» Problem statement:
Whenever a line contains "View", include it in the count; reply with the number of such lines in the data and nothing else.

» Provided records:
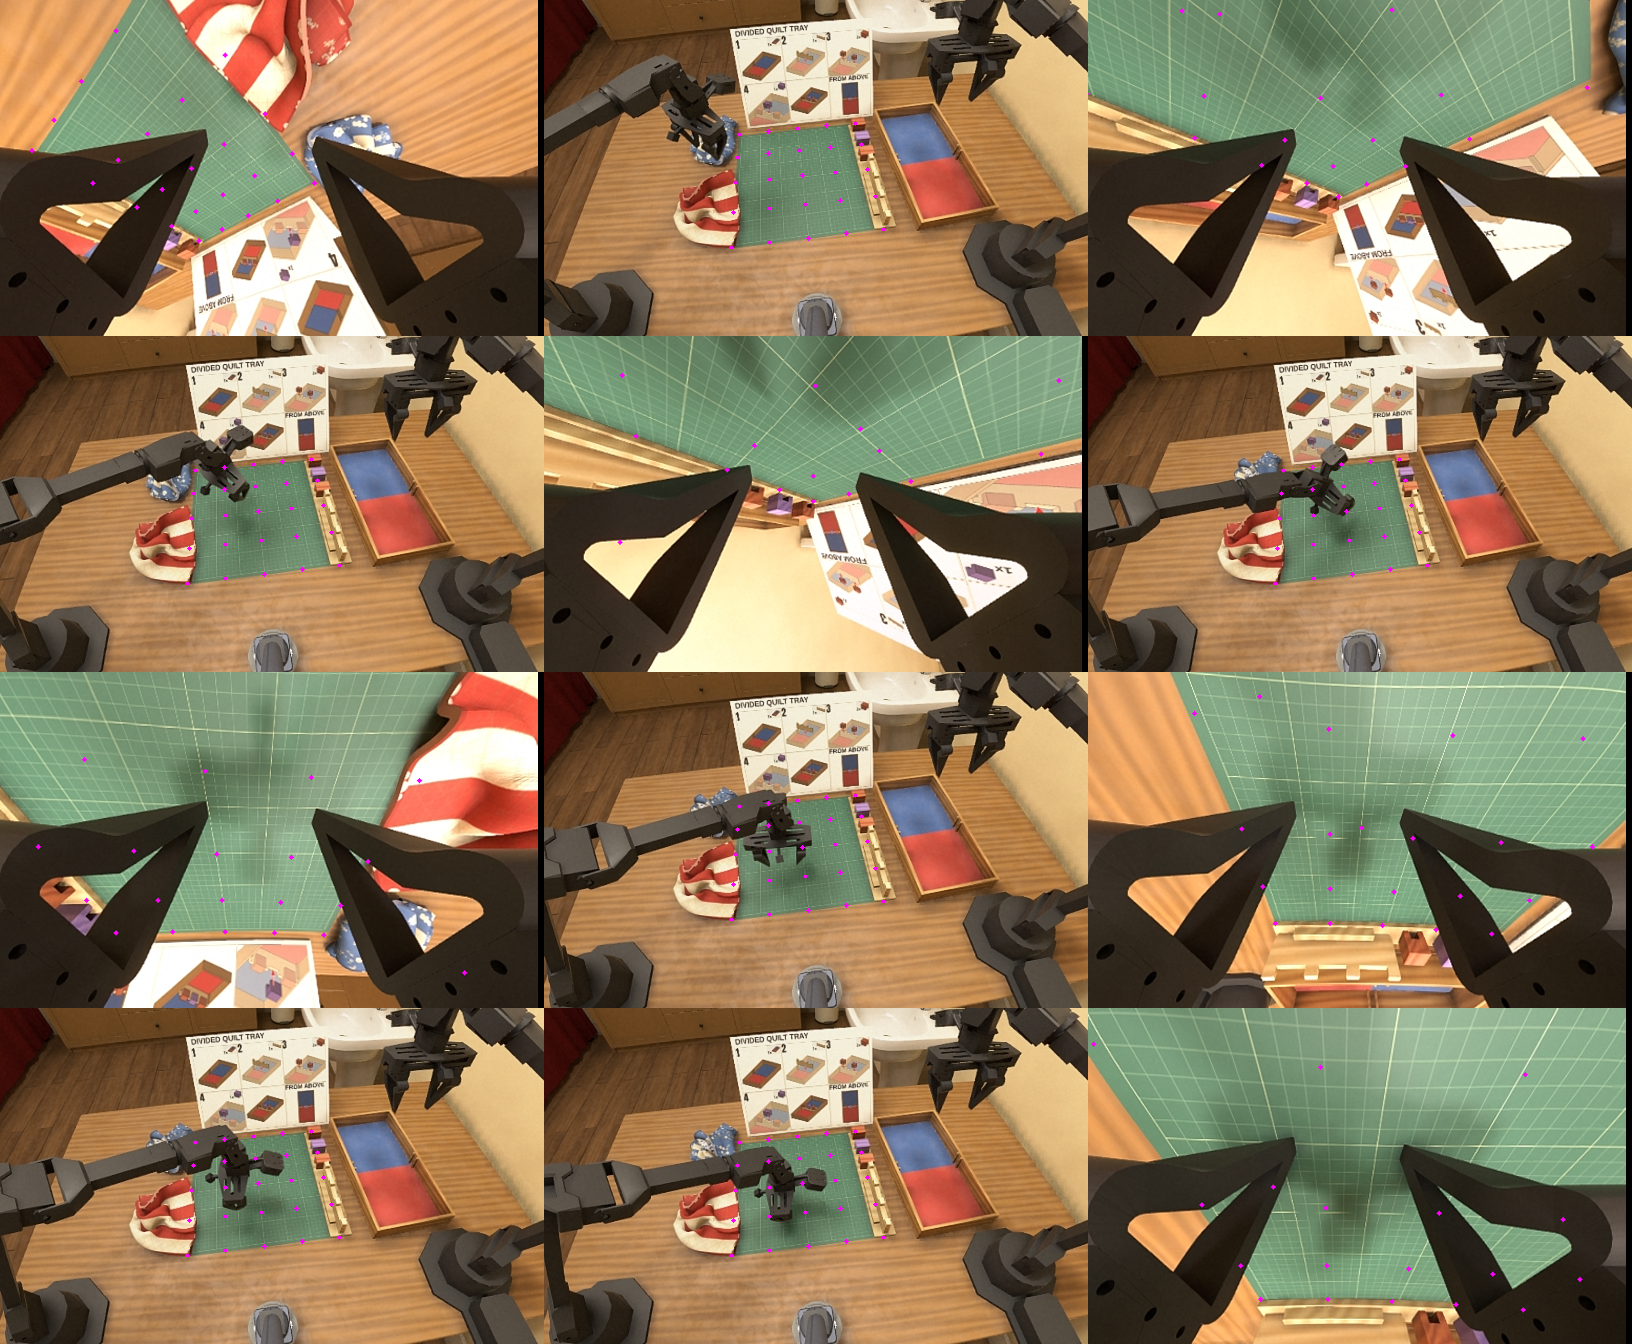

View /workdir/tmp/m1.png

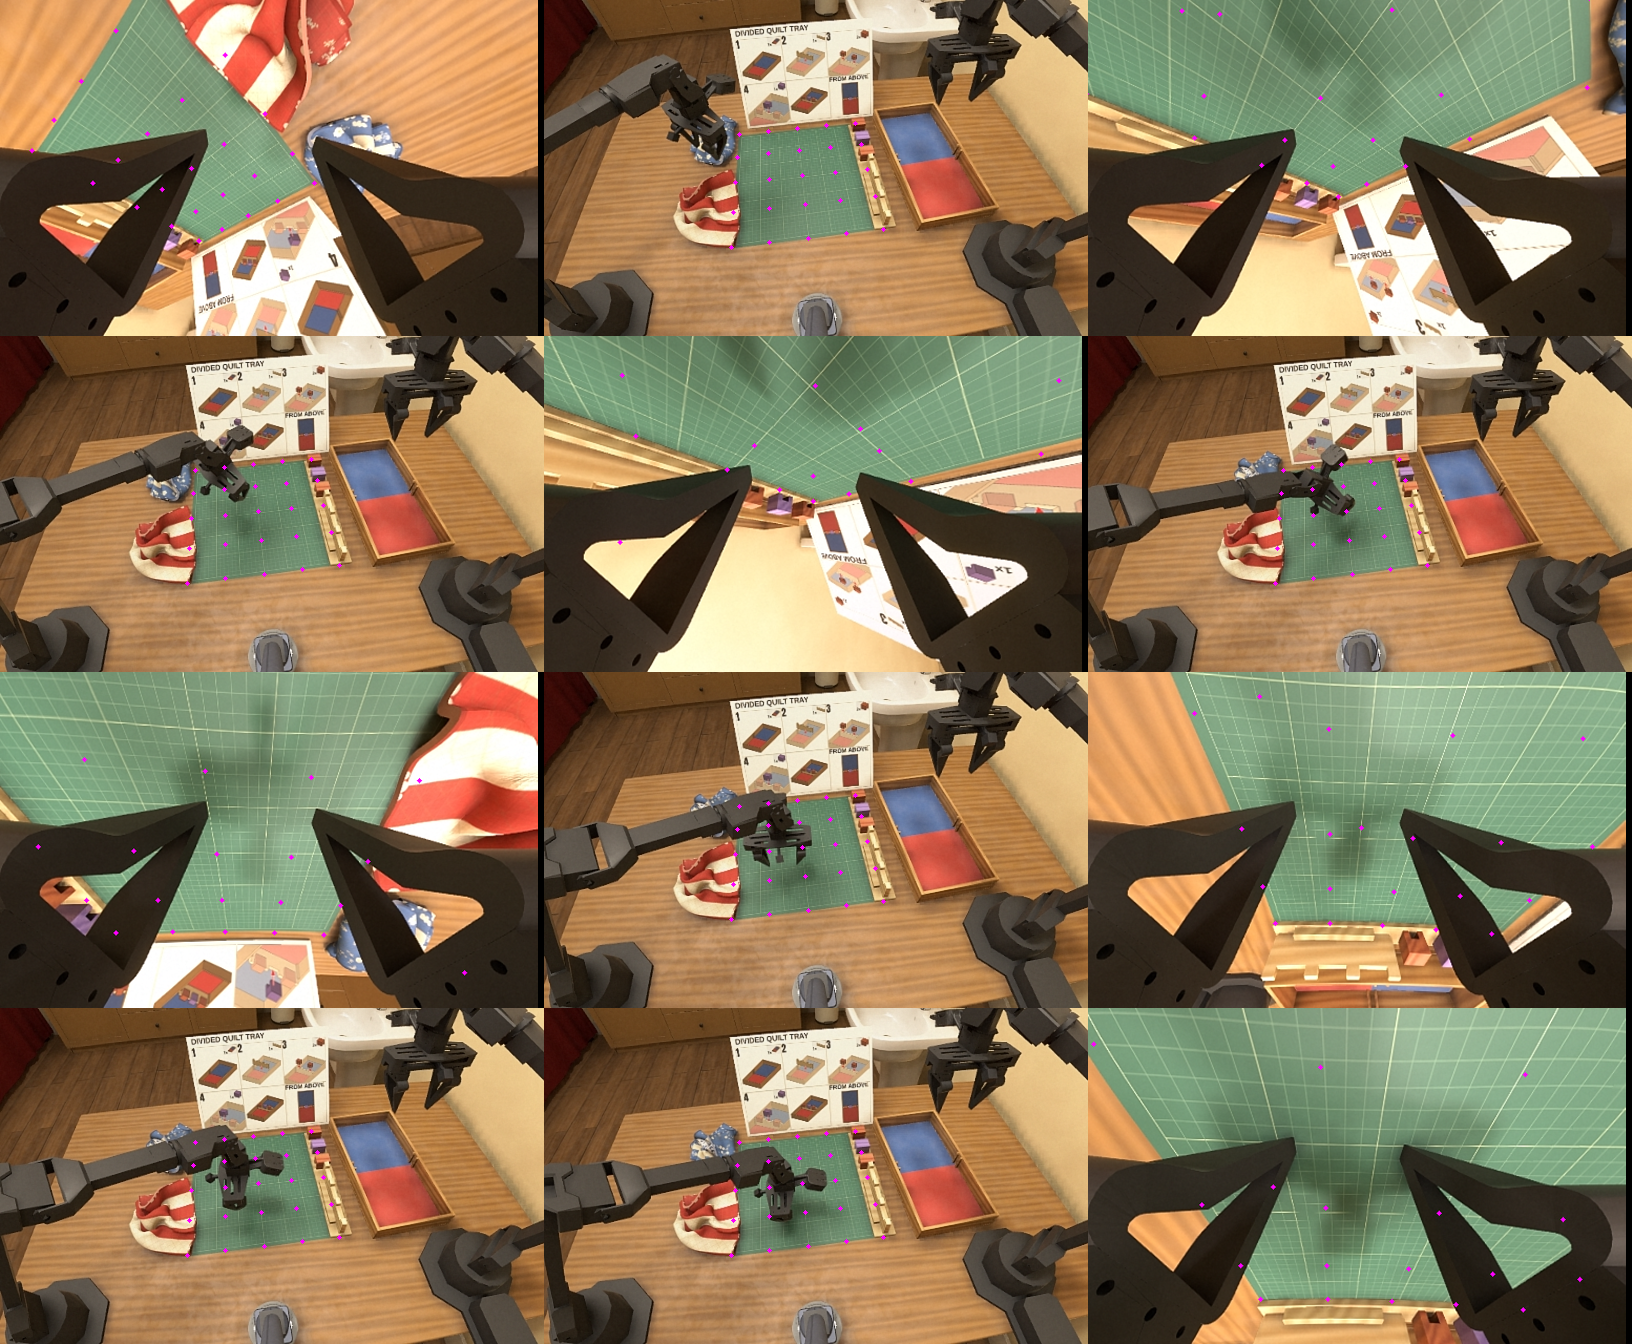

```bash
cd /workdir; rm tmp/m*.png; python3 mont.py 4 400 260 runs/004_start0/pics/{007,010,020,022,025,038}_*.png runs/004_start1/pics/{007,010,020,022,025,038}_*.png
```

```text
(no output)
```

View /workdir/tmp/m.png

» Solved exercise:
2